Our correspondent reports that trouble started last week following an arbitrary increase in transport fare at Onne to about 200 per cent, according to ANLCA.
In an exclusive interview with our correspondent on the sidelines of an emergency meeting at Onne, Port Harcourt, the Rivers State capital, the Zonal coordinator of ANLCA Eastern Zone, Mr Joshua Ahuama, said, “The recent attempt by the truckers’ association to increase transport rate by more than 200 per cent is mostly unjust, unwarranted and inhibitive to trade. Hence, the freight forwarders’ leadership’s interface with the NSC.”
Mr Ahuama regretted that after all valid arguments have been made on the matter, the South-South Zonal Director of NSC, Mr Glory Onojedo, felt compelled, and put a call across to the truckers’ association, directing them to suspend the implementation of the new rate, pending the conclusion of all necessary deliberations on the matter.
He said his association was piqued at the behaviour of the transport unions who, according to him, walked out of a meeting among ANLCA, NSC and the transport unions chatting solidarity songs, vowing to stand on their mandate.
Mr Ahuama insisted that the freight forwarders’ leadership requested that the council to put its instruction and directive to the truckers in writing to allow for concrete evidence and ease of reference.
According to him, the truckers’ union have refused to revert to the old rate but rather had gone ahead to implement the new price regime even to the extent of locking up some trucks that have refused to increase their fares.
He wondered why the increment at this time, when the roads have improved due to the various construction and rehabilitation works going on in the South-South and South East.
Recall that in May 2022, the two transport unions, maritime flat and cargo and freight forwarding transport unions clashed over what those in the Maritime industry described as an unwarranted and astronomical increase in transport fare of containers from the port to their destinations and who controls the park.
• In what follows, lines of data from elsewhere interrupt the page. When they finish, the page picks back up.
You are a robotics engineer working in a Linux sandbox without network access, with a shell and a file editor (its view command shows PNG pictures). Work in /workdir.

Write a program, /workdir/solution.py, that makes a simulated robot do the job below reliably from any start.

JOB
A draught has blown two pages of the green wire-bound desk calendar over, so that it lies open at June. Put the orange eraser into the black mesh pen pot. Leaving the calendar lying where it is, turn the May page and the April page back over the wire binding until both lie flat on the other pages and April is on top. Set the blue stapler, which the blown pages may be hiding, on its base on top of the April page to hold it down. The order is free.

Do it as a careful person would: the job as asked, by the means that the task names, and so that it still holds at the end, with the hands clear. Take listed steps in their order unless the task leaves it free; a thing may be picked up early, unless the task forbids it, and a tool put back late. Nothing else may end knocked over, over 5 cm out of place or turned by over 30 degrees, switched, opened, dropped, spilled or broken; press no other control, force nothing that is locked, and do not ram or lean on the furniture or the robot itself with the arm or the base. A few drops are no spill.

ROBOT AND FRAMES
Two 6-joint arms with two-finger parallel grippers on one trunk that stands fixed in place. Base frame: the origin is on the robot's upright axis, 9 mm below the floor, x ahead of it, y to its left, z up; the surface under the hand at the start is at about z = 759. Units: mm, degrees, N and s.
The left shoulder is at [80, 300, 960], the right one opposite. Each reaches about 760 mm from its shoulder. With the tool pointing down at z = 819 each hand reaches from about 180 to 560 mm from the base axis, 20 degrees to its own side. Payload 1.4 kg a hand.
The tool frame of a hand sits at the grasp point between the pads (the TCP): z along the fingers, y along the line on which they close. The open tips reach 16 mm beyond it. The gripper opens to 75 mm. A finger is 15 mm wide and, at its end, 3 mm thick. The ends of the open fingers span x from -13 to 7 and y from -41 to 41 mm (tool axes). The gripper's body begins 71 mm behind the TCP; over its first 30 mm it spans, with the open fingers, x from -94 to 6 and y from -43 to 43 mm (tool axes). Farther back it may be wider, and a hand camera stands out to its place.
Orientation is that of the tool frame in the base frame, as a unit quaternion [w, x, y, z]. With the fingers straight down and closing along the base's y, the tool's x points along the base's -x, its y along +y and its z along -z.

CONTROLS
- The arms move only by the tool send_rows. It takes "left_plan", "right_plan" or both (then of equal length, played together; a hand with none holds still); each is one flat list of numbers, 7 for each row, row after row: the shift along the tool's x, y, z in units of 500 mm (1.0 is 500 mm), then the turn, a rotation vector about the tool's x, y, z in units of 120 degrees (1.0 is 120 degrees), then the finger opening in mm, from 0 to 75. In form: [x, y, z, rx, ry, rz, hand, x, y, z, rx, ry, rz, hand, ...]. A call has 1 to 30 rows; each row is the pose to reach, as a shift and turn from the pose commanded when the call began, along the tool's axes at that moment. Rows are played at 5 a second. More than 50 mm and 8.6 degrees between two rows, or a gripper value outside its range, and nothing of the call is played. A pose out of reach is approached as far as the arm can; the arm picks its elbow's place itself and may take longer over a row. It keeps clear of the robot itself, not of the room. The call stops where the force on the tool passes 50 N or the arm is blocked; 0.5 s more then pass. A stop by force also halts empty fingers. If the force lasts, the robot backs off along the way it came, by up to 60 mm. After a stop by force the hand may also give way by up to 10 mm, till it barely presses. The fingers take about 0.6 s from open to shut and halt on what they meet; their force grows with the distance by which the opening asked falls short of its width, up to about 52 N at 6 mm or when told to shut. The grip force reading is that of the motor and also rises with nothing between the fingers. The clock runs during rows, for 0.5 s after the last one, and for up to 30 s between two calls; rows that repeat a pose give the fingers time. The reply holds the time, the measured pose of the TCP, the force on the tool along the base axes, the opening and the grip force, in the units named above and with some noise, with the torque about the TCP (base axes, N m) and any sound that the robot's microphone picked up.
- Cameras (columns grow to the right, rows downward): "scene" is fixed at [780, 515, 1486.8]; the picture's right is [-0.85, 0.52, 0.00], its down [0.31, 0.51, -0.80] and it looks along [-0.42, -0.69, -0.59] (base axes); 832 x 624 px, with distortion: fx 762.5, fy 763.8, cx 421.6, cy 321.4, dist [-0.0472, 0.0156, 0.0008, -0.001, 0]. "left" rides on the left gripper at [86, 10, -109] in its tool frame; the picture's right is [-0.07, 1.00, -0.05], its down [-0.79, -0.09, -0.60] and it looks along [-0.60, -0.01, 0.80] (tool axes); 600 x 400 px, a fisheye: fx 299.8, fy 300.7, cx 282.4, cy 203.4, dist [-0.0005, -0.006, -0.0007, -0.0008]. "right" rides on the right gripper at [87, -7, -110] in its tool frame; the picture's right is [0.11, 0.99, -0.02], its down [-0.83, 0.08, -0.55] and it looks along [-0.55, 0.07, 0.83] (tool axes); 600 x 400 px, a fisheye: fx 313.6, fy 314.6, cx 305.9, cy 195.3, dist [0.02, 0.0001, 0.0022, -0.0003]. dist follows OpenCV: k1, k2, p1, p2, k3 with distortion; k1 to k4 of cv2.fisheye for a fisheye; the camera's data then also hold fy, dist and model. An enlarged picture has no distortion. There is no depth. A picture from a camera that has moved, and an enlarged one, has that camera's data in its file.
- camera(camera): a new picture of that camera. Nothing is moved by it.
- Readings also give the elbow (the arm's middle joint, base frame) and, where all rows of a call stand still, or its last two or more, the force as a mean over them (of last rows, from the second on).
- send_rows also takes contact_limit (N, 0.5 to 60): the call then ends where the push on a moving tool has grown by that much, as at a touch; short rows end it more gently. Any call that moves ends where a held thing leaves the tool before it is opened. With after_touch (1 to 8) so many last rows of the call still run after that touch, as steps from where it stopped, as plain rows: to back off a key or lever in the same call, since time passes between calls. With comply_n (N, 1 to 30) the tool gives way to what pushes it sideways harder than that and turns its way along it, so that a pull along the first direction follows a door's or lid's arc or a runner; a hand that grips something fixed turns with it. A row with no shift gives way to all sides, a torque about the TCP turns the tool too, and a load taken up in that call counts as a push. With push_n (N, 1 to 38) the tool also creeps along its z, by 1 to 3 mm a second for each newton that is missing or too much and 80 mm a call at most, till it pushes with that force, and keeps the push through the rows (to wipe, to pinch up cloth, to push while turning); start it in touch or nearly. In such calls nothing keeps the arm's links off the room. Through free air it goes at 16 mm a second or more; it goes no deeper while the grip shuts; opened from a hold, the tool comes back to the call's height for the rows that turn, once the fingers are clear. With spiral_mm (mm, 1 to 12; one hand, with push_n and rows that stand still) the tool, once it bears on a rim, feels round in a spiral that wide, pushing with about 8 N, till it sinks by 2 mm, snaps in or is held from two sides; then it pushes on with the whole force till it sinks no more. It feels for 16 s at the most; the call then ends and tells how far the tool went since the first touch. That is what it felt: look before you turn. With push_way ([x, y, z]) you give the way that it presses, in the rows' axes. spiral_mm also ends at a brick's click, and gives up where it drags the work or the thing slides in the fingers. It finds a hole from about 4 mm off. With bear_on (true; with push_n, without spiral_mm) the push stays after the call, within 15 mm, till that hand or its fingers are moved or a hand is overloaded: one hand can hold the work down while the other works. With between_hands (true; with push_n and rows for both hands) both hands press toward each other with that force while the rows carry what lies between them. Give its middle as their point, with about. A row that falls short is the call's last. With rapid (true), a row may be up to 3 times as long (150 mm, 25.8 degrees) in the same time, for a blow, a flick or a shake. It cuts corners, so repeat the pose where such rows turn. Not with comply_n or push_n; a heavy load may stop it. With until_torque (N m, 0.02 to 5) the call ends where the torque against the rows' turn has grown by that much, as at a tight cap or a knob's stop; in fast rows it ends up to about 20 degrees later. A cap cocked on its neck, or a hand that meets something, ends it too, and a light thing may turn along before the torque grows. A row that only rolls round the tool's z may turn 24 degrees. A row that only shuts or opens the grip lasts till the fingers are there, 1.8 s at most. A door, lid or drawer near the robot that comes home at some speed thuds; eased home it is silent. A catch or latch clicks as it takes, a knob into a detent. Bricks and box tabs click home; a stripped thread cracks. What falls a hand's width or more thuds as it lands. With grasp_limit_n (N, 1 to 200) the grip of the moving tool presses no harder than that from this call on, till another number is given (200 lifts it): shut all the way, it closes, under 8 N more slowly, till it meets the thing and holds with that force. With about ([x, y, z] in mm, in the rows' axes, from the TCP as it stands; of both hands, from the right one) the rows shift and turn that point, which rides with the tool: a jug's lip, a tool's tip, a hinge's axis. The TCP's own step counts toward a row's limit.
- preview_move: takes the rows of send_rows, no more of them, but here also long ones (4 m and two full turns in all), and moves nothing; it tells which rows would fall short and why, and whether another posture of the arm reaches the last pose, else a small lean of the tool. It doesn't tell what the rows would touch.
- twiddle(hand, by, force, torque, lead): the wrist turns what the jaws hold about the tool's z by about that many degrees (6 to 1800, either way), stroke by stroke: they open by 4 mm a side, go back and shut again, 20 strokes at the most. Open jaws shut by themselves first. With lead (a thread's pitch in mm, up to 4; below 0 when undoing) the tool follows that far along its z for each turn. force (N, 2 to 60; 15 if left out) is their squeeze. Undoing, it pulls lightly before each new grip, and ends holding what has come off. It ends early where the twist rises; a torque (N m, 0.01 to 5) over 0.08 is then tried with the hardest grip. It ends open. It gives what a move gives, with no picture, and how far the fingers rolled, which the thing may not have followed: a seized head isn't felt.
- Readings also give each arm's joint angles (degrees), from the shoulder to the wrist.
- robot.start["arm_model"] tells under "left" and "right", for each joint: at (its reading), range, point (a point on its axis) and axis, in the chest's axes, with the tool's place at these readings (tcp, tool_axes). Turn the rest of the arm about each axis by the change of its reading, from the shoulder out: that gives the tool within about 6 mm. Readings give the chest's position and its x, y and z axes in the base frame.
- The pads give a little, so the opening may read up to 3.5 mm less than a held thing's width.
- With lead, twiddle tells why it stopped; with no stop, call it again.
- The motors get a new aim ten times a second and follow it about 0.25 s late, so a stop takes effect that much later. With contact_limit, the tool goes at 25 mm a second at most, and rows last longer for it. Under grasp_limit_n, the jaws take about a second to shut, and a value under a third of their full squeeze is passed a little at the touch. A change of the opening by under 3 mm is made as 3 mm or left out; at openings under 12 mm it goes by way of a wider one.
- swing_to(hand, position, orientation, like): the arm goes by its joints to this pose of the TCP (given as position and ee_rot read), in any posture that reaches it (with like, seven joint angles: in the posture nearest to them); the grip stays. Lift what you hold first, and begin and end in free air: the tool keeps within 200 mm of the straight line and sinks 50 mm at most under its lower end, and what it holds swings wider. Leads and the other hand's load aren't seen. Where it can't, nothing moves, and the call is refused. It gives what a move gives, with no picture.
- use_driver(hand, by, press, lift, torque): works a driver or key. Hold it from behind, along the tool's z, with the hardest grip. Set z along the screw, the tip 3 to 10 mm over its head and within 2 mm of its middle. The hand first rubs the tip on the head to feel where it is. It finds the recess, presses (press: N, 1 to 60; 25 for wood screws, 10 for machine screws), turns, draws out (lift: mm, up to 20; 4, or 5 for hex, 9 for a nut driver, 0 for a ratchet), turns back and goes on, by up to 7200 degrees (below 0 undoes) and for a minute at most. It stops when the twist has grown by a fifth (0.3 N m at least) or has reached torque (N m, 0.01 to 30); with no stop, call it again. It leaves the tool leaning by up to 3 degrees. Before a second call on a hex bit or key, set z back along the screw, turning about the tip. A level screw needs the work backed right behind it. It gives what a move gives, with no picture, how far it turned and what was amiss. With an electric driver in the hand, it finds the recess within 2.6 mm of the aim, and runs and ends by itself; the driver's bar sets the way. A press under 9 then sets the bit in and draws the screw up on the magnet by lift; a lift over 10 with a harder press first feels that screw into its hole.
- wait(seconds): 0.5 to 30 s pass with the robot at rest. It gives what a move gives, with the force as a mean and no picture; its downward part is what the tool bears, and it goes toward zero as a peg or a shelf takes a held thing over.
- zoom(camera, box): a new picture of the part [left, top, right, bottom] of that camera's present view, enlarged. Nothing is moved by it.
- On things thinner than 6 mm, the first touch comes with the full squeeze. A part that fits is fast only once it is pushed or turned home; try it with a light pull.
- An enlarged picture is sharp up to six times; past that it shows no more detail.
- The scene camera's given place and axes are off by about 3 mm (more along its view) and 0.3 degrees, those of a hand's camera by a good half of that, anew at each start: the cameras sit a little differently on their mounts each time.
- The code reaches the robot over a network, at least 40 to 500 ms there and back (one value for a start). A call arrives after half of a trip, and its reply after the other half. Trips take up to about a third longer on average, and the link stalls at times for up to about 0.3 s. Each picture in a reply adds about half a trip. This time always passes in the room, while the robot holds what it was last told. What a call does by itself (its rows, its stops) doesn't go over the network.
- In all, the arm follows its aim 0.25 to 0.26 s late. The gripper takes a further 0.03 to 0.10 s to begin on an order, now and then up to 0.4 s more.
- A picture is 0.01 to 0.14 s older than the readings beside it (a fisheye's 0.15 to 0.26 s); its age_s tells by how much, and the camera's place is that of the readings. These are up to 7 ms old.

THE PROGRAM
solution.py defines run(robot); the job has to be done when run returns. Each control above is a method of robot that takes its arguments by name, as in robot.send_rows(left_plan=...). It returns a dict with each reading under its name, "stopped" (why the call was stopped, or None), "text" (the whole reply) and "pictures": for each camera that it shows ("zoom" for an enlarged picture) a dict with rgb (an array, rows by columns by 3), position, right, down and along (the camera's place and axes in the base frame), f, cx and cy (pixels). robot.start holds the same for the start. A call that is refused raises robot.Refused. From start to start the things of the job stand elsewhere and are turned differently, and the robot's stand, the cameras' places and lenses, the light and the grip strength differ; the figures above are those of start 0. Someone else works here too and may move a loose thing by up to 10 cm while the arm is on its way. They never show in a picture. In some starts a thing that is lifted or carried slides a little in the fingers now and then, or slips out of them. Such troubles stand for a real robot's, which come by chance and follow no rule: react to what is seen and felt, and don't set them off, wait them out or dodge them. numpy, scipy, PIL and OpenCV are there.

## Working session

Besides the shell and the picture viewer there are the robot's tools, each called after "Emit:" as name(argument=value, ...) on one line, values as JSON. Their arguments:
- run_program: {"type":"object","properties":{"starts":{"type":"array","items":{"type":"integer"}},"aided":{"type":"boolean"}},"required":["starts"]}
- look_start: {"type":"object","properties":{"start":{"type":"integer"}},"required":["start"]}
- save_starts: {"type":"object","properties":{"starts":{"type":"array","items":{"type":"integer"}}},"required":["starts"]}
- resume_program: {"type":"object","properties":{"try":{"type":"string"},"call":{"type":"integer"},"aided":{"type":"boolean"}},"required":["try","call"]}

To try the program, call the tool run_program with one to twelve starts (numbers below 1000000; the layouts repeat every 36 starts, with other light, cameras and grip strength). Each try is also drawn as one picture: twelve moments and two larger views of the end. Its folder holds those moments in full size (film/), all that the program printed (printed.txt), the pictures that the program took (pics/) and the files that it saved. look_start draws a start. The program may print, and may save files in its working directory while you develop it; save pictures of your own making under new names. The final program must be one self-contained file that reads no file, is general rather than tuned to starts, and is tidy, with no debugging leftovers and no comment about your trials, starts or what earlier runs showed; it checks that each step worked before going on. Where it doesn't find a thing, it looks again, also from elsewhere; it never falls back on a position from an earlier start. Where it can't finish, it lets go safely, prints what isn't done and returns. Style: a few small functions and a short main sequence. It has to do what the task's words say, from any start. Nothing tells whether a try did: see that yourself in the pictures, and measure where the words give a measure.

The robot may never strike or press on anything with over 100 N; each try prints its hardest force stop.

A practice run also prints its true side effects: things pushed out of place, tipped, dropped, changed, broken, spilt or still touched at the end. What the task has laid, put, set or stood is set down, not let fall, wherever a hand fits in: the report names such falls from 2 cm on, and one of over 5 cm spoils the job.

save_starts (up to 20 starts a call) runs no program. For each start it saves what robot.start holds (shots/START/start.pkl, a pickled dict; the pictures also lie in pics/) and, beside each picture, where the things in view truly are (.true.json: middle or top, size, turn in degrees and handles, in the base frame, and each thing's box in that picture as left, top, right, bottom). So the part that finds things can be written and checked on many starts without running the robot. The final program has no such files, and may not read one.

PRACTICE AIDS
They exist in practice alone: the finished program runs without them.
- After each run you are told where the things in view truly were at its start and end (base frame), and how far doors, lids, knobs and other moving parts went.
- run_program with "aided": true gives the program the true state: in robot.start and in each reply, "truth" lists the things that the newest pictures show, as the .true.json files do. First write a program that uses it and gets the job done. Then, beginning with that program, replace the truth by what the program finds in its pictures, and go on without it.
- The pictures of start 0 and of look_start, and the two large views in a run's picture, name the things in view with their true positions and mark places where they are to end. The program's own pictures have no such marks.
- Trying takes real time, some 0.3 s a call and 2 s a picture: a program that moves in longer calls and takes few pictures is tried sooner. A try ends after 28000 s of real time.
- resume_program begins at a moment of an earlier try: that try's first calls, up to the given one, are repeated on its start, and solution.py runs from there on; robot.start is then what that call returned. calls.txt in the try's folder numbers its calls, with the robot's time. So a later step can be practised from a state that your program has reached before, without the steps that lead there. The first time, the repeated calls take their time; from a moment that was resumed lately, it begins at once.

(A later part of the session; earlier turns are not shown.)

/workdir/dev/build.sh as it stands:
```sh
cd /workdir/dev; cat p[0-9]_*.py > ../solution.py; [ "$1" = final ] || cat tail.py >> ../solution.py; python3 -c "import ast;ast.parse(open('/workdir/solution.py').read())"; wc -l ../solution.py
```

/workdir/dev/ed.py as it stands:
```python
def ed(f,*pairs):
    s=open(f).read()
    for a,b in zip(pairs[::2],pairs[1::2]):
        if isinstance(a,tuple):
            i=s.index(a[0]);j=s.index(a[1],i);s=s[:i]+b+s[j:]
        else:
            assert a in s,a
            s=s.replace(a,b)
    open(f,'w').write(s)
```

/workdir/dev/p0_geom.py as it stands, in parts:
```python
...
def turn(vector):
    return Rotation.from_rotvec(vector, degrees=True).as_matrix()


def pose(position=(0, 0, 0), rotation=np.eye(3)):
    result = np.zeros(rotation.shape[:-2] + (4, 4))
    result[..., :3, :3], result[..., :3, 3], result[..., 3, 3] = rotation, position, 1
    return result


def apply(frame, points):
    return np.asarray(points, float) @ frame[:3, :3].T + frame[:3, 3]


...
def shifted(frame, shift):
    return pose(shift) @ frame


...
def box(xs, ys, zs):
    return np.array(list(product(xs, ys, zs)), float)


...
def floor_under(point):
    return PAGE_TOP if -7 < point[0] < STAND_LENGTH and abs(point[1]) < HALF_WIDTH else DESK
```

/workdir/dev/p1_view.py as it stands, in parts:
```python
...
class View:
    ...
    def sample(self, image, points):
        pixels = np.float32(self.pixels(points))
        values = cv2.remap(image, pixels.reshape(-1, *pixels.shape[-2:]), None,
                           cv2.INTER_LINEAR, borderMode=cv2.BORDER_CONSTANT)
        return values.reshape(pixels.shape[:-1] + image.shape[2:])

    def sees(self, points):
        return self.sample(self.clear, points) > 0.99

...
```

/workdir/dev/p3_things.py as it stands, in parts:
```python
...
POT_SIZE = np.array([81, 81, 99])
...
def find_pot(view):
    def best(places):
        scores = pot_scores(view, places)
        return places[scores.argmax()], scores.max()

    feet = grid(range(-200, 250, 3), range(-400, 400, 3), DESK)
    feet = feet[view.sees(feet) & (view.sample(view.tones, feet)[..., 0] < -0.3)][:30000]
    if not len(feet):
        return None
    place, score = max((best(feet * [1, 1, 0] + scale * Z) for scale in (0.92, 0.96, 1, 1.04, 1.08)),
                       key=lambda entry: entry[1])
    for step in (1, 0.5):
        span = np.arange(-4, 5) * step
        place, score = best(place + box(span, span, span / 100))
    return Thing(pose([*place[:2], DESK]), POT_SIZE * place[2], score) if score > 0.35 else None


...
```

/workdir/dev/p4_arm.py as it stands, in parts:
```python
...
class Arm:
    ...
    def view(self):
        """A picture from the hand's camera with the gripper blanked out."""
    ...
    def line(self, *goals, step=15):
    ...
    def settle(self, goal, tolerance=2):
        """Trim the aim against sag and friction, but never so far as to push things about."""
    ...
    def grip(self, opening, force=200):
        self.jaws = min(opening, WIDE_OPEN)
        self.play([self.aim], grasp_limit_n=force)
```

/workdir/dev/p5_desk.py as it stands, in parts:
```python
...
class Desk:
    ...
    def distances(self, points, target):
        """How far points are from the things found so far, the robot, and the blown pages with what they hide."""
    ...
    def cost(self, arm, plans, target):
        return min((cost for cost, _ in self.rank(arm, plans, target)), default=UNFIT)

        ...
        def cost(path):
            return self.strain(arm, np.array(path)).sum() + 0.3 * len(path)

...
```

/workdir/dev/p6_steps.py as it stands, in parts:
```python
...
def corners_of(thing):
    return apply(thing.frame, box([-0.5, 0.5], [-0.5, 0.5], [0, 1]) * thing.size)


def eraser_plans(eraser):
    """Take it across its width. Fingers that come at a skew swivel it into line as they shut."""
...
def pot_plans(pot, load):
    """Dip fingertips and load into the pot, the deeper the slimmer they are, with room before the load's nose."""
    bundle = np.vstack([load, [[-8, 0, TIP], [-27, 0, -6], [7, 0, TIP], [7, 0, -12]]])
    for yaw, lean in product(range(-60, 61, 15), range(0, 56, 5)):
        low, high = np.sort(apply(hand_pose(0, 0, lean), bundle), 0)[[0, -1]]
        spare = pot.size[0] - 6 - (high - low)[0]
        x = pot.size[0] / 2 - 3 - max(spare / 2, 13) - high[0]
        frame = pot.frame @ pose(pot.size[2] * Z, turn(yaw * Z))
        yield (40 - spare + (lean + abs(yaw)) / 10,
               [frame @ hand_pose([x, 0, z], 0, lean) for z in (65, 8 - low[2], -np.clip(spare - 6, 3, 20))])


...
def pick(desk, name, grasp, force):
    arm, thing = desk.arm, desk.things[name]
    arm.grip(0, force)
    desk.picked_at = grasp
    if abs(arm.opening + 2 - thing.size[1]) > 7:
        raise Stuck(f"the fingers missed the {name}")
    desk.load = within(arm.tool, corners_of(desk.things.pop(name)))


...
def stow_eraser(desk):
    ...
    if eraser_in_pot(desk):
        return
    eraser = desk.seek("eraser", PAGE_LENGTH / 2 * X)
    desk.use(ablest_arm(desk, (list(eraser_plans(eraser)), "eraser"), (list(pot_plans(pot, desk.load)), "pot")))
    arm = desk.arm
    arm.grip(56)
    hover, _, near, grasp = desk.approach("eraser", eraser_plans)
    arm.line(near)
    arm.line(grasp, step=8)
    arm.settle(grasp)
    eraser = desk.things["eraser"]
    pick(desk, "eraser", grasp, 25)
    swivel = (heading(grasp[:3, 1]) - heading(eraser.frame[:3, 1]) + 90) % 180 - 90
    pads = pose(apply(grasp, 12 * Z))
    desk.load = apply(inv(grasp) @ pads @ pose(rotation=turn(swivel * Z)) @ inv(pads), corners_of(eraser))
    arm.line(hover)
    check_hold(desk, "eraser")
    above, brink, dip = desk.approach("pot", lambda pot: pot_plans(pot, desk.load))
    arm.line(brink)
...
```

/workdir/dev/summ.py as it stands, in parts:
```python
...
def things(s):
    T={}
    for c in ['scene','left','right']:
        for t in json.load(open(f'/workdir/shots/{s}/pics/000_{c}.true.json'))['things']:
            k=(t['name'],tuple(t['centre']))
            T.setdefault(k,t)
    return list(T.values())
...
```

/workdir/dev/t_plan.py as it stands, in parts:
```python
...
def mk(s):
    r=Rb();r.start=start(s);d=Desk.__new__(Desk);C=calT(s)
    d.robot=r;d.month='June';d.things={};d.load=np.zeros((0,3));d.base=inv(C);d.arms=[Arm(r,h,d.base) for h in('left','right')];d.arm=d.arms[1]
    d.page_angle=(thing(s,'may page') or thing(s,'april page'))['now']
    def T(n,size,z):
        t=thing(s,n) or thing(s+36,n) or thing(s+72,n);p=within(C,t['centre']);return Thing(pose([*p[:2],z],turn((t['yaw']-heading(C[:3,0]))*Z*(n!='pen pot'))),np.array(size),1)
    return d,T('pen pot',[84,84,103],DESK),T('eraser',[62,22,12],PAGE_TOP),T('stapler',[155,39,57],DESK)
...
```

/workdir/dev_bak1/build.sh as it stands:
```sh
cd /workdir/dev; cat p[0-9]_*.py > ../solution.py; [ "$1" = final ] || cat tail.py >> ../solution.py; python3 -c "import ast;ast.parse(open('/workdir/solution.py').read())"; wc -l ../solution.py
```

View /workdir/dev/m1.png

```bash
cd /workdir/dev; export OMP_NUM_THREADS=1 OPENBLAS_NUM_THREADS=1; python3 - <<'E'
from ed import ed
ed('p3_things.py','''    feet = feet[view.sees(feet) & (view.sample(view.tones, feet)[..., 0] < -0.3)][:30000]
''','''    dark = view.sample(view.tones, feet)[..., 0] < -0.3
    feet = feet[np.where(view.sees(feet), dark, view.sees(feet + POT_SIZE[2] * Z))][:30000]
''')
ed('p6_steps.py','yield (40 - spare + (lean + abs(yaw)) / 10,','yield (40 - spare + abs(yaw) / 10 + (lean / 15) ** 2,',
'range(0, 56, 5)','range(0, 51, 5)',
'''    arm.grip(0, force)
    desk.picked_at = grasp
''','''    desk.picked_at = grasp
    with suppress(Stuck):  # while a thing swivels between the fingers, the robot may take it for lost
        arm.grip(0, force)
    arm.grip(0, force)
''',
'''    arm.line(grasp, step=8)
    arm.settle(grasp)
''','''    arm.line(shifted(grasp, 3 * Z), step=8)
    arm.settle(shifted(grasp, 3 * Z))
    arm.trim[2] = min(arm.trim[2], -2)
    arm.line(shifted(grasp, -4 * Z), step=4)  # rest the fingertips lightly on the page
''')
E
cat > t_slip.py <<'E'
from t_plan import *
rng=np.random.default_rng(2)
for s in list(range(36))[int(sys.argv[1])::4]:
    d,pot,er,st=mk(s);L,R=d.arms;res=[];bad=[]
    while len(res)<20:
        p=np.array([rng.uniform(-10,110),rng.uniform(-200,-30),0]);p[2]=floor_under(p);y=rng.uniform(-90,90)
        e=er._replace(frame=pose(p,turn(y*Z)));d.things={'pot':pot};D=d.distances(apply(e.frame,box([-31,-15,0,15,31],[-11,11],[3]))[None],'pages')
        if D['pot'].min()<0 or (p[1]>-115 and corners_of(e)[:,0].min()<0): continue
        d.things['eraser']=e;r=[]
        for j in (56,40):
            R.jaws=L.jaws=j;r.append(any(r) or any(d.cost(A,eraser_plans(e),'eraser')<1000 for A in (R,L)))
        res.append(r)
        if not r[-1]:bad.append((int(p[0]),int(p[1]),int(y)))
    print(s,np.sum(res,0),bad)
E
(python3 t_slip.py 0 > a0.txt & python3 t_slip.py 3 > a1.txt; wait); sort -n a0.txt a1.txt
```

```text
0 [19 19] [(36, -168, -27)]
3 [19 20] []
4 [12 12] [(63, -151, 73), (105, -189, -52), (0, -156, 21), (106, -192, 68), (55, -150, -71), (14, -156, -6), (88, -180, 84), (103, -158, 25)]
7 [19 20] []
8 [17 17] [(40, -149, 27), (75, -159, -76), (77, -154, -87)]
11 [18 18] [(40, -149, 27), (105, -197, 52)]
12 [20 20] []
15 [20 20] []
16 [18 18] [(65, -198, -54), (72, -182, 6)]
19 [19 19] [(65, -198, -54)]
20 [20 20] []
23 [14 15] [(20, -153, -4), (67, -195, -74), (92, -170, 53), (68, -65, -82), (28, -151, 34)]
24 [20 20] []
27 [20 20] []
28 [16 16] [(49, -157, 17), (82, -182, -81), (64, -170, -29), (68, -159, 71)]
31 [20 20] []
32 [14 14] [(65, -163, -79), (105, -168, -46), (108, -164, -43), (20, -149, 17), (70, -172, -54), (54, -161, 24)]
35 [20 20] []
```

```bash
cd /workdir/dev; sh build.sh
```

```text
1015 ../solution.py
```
The development resulted in a free-for-all and damage beyond repair of two vehicles, a Toyota Sienna car and a Mitsubishi bus, belonging to the two unions, including their office, a 40-foot container which an eyewitness say was lifted with bare hands and turned upside down by the warring factions.
The incident resulted in the loss of billions of naira to the federal government and maritime business stakeholders until the intervention of the Nigerian Shippers council and other relevant authorities.
But in this case, the freight forwarders said they perceived an alleged unholy union between the transporters, the and the Nigerian Ports Authority (NPA) to extort the freight forwarders and the shipping companies.
“The refusal of the Nigerian Shippers Council to put their directive in writing is strong evidence and indictment against them, and only indicates that they are in cahoots with the truckers to extort agents.
“This is quite disheartening, considering that a council that should model transparency and help in facilitating trade has made itself a cheap tool for manipulation and treachery, for the shameful reason of undue financial benefit,” Mr Ahuama said.
“We are insisting that due process must be followed towards arriving at what’s fair to all concerned. All necessary parties must be consulted and considered. Only then can a fair rate be actualised,” he added, warning that “we are also putting all relevant authorities and interested parties on notice that if the shippers council fails to put their directive in writing, and ensure that status quo remains within a reasonable time, that we the agents are going to engage the services of other transport companies who are not members of their unions, and will resist any attempt of any form from them to prevent other non-union trucks/drivers to load out cargo from the port.”
He also said this group would “prevent them from having access to the port by upholding the position of the law as regards haulage in the port and may withdraw our services if the NPA does not wade in and exercise their authority on this issue.”
According to him, the ripple effects of these will geometrically hike the prices of goods in the market in an already tensed situation in the country.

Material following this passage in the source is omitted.